Weber and former ECB chief economist Juergen Stark both resigned in opposition to the bond-buying programme, fuelling German public suspicion of the ECB, which was seen as having strayed from its German orthodox monetary roots.
Insiders say Draghi, who encourages debate, intentionally runs a less rigidly controlled ship than Trichet did.
However, several fellow central bankers were furious when Austria's Ewald Nowotny last week floated the idea of giving the euro zone's future permanent rescue fund a banking licence, so it could tank up on cheap ECB liquidity. A legal opinion previously sought by the ECB had concluded that such a move would breach the treaty ban on monetary financing of governments, insiders said.
Nowotny's friends said he wanted to stir up debate and hinted Draghi was privately sympathetic to his view. Critics say he just muddied the waters and enraged the Bundesbank.
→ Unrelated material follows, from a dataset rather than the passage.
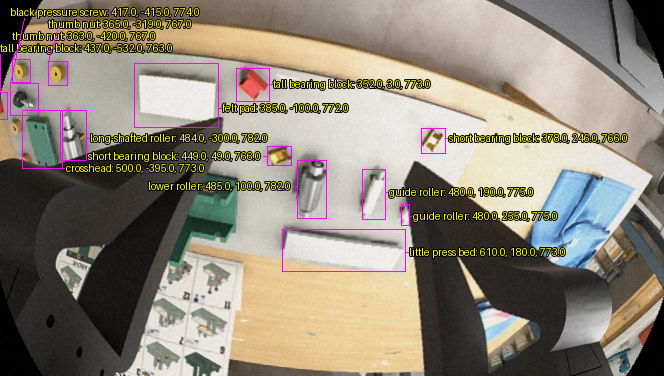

Within the Eurosystem, officials are puzzling over what will work. Merely reactivating the ECB's bond buying programme, even in tandem with bond-buying by the eurozone's rescue funds, may be too small a bazooka to deter speculators from betting against Spain or Italy, two central bankers said.
"Hedge funds aren't stupid. They can count. They know how much is really available from the rescue funds, how much the central bank has bought so far, and what the political constraints are on doing more," one eurozone source said.
Even when ECB bond-buying was in full flow last year, the ECB's Governing Council limited purchases to roughly 20 billion euros a week, partly at the Bundesbank's behest, insiders say.
The experience remains seared into central bankers' memory after a debacle with Italy. Within days of making commitments to deficit cuts and economic reforms to convince the ECB to step in, then Italian Prime Minister Silvio Berlusconi went back on his promises and treated them as a joke.
"They felt cheated and they don't want to have that happen a second time," a senior financial source in the euro zone system said.
So barring a dramatic deterioration, ECB action may have to wait until conditions in the markets get still worse, Greece gets closer to the brink, and the euro zone, in the words of one Brussels crisis manager, "explores the edge of the abyss".